Именно об этом думаю я, когда на память мне приходит дивное стихотворение (двусмысленное на взгляд извращенцев и столь озадачившее суд) — знаменитое: «Жемчуг розовый и черный», посвященный Бодлером «Лоле из Валенсии». Эта таинственная драгоценность, думается мне, менее соответствует крепкой и плотной танцовщице, облаченной в тяжелое богатство своей баскины, но уверенной в упругости своих мускулов и горделиво ждущей возле кулисы сигнала к прыжку, ритму и дробной исступленности своих движений, — нежели нагой и холодной «Олимпии», чудовищу обыденной любви, принимающему поздравления негритянки.
«Олимпия» отталкивает, вызывает священный ужас, утверждает себя и торжествует. Она — срамота, идолище; публичное оказательство и мощь отвратных секретов общества. Голова ее — пуста: черная бархотка отделяет ее от основы ее существа. Чистота совершенной линии очерчивает Нечистое по преимуществу — то, чье действие требует безмятежного и простодушного незнания всякой стыдливости. Животная весталка, предназначенная к абсолютной наготе, она вызывает мечту о том примитивном варварстве и ритуальном скотстве, которое таится и соблюдается в навыках и трудах проституции больших городов.
Может быть, поэтому Реализм чувствовал такое жгучее влечение к Мане. Натуралисты задавались целью представить жизнь и дела людские такими, каковы они есть, — цель и программа, не лишенные наивности. Но положительную заслугу их вижу я в том, что они нашли поэзию, или, вернее, внесли поэзию, и порой — величайшую, в кое‑какие вещи или сюжеты, которые до них считались неблаговидными или ничтожными. Однако нет в искусстве ни темы, ни модели, которых исполнение не могло бы облагородить или опошлить, сделать причиной отвращения или источником восторга. Буало сказал об этом!…
Потому-то Эмиль Золя со всем рвением, которое в его навыках легко переходило в неистовство, защищал художника, очень несхожего с ним, у которого сила, иногда грубость в искусстве выявления, смелость видения были вместе с тем обусловлены душевным складом, совершенно влюбленным в изящество и совершенно пронизанным тем Духом легкой свободы, которым еще дышал тогда Париж. По части доктрин и теорий Мане, ясно выраженный скептик и парижанин, веровал только в прекрасную живопись.
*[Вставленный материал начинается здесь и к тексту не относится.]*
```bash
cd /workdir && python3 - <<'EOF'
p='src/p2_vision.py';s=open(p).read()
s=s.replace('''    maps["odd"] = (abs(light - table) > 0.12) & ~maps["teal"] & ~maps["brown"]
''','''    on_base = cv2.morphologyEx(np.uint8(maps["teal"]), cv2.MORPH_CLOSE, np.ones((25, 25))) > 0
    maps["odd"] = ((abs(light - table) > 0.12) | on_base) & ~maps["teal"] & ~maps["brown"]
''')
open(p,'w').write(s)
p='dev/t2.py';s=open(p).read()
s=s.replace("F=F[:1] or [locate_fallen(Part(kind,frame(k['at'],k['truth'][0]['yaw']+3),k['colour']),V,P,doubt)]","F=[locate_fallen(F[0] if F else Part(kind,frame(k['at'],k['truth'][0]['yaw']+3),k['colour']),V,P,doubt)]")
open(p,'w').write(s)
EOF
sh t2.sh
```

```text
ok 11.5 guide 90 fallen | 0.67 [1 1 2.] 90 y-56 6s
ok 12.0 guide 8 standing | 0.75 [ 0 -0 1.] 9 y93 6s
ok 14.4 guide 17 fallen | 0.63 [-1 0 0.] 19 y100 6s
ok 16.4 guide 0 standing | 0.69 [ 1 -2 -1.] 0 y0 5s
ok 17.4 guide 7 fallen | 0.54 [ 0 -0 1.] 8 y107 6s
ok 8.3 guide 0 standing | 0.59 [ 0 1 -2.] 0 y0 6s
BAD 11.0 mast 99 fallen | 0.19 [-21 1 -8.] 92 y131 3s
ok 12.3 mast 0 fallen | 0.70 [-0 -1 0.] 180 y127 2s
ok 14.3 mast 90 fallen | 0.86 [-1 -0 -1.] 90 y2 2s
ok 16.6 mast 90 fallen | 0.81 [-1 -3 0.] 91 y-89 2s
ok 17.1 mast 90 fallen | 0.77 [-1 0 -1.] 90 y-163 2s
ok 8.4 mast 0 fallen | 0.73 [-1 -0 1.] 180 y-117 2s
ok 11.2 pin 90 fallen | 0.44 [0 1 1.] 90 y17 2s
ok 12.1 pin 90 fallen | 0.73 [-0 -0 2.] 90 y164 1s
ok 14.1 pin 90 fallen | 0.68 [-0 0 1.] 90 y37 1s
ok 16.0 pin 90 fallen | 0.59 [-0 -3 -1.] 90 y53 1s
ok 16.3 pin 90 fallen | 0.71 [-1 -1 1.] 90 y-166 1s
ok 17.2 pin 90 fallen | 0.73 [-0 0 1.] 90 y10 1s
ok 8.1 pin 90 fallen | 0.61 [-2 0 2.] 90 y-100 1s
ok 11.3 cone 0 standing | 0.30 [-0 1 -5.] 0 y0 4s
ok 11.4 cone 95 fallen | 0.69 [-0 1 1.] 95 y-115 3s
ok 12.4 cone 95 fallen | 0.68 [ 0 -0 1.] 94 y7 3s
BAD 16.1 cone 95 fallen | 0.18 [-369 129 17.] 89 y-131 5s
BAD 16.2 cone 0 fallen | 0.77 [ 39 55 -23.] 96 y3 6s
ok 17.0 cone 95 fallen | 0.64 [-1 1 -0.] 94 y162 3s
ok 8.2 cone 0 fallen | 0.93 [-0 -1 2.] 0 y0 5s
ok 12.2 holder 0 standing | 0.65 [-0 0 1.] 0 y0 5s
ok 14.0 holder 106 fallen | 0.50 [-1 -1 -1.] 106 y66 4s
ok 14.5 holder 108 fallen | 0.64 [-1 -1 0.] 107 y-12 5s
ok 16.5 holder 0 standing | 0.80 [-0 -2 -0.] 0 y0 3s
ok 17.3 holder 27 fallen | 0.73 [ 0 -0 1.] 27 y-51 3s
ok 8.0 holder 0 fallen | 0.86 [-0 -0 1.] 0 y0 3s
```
Его живопись одинаково покоряла ему души взаимно несовместимые. То обстоятельство, что на крайних концах литературы Золя и Малларме 1 были захвачены им и так влюбились в его искусство, — могло бы стать для него великим источником гордости.
Один веровал, со всем простодушием, в вещи, как они есть: для него не существовало ничего чересчур прочного, чересчур тяжелого и давящего; а в литературе — ничего чересчур выраженного. Он был убежден в возможности передать — чуть ли не воссоздать — прозой землю и человечество, города и организмы, нравы и страсти, тело и машины. Веруя в эффект массовости накопленных деталей, в количество страниц и томов, он силился воздействовать Романом на Общество, на Законы, на толпу; и это стремление добиться чего‑то совсем иного, нежели развлечения читателя, это желание волновать массу людскую побуждало его переносить в критику стиль сарказма, горечи и угроз, который, видимо, связан с политическим действием или с тем, что мыслит себя таковым. Золя, словом, был одним из тех художников, которые ищут опоры в среднем мнении и чувствуют тягу к статистике. Еще живы прекрасные фрагменты его огромного труда.